A partir desta sexta-feira (24), 23,3 milhões de aposentados e pensionistas do INSS que ganham até um salário mínimo começam a receber a primeira parcela do décimo terceiro antecipado. Outros 11,9 milhões de beneficiários com renda acima do piso nacional terão o pagamento iniciado em 2 de maio. No total, serão injetados R$ 78,2 bilhões na economia, dinheiro que, em última instância, sai do bolso do contribuinte brasileiro.
A antecipação, assinada pelo presidente Lula em março, ocorre pelo sétimo ano consecutivo. Em 2020 e 2021, a justificativa foi a pandemia; em 2022 e 2023, o pagamento ocorreu em maio e junho; agora, em 2024 e 2025, a medida se consolidou como política permanente, desrespeitando o calendário tradicional de agosto e dezembro. A primeira parcela será paga até 8 de maio, e a segunda, de 25 de maio a 8 de junho, conforme o dígito final do NIS.
Embora a medida alivie o orçamento de milhões de famílias, é preciso questionar: até que ponto o Estado deve intervir na gestão financeira dos benefícios previdenciários? A antecipação do 13º, embora popular, representa uma interferência direta no fluxo de caixa da Previdência Social, que já enfrenta déficit bilionário. Cada real adiantado agora é um real que deixará de ser pago no fim do ano, o que pode comprometer o planejamento de longo prazo do sistema.
Para os contribuintes que sustentam a máquina pública, a notícia traz um alerta: os R$ 78,2 bilhões que o governo anuncia como “injeção na economia” são, na verdade, recursos que poderiam ser usados para reduzir a dívida pública ou financiar investimentos em infraestrutura e segurança. Em vez disso, o Estado opta por uma política de curto prazo, que agrada eleitores, mas ignora a responsabilidade fiscal.
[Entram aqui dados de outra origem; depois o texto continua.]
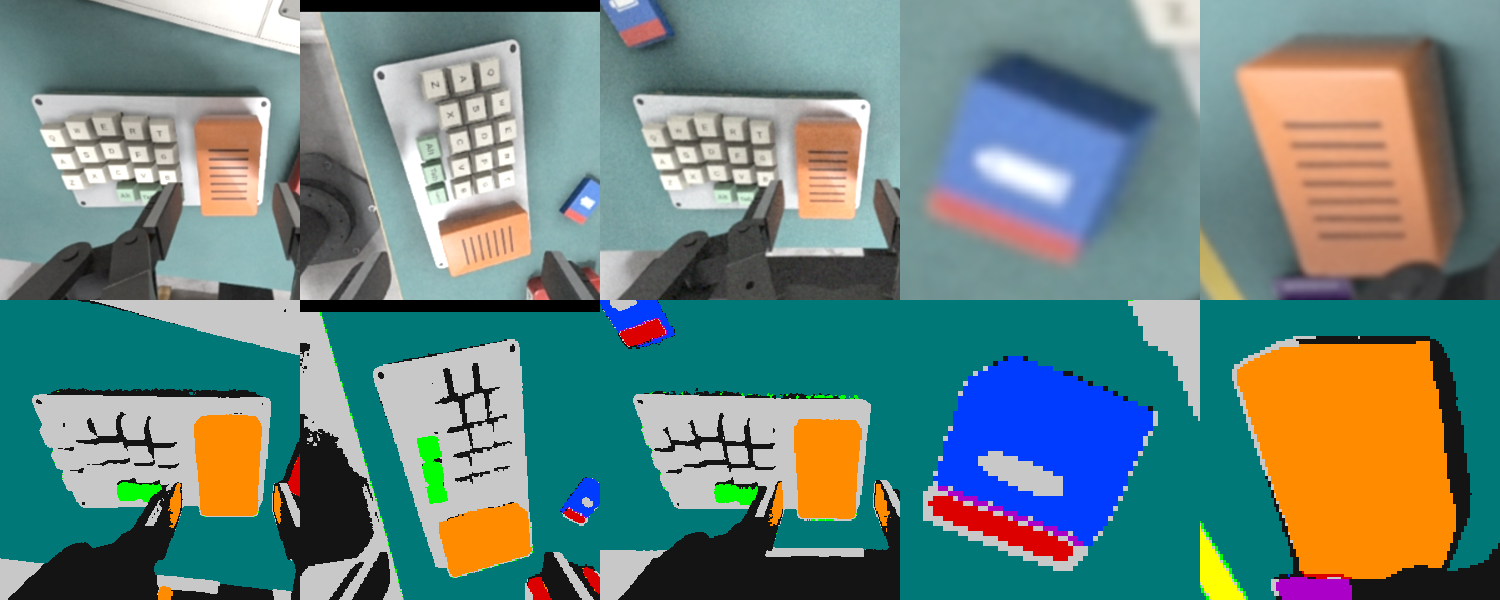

Do ponto de vista da segurança pública, a medida também merece atenção. O pagamento antecipado de benefícios costuma aumentar a circulação de dinheiro em regiões periféricas, elevando o risco de roubos e furtos a idosos. As polícias Civil e Militar precisam redobrar o patrulhamento nas agências bancárias e nos pontos de saque, especialmente nas cidades do interior, onde a presença do Estado é mais frágil.
Os beneficiários podem consultar o valor e as datas pelo aplicativo Meu INSS ou pelo telefone 135, de segunda a sábado, das 7h às 22h. Dos 35,2 milhões de segurados, 66,2% ganham até um salário mínimo (R$ 1.621). Apenas 13,7 mil recebem o teto de R$ 8.475,55. Quem recebe auxílio-doença terá o valor proporcional, enquanto beneficiários do BPC e da Renda Mensal Vitalícia não têm direito ao 13º. A antecipação, portanto, é um alívio para muitos, mas um peso crescente para as contas públicas e para o bolso de quem paga impostos.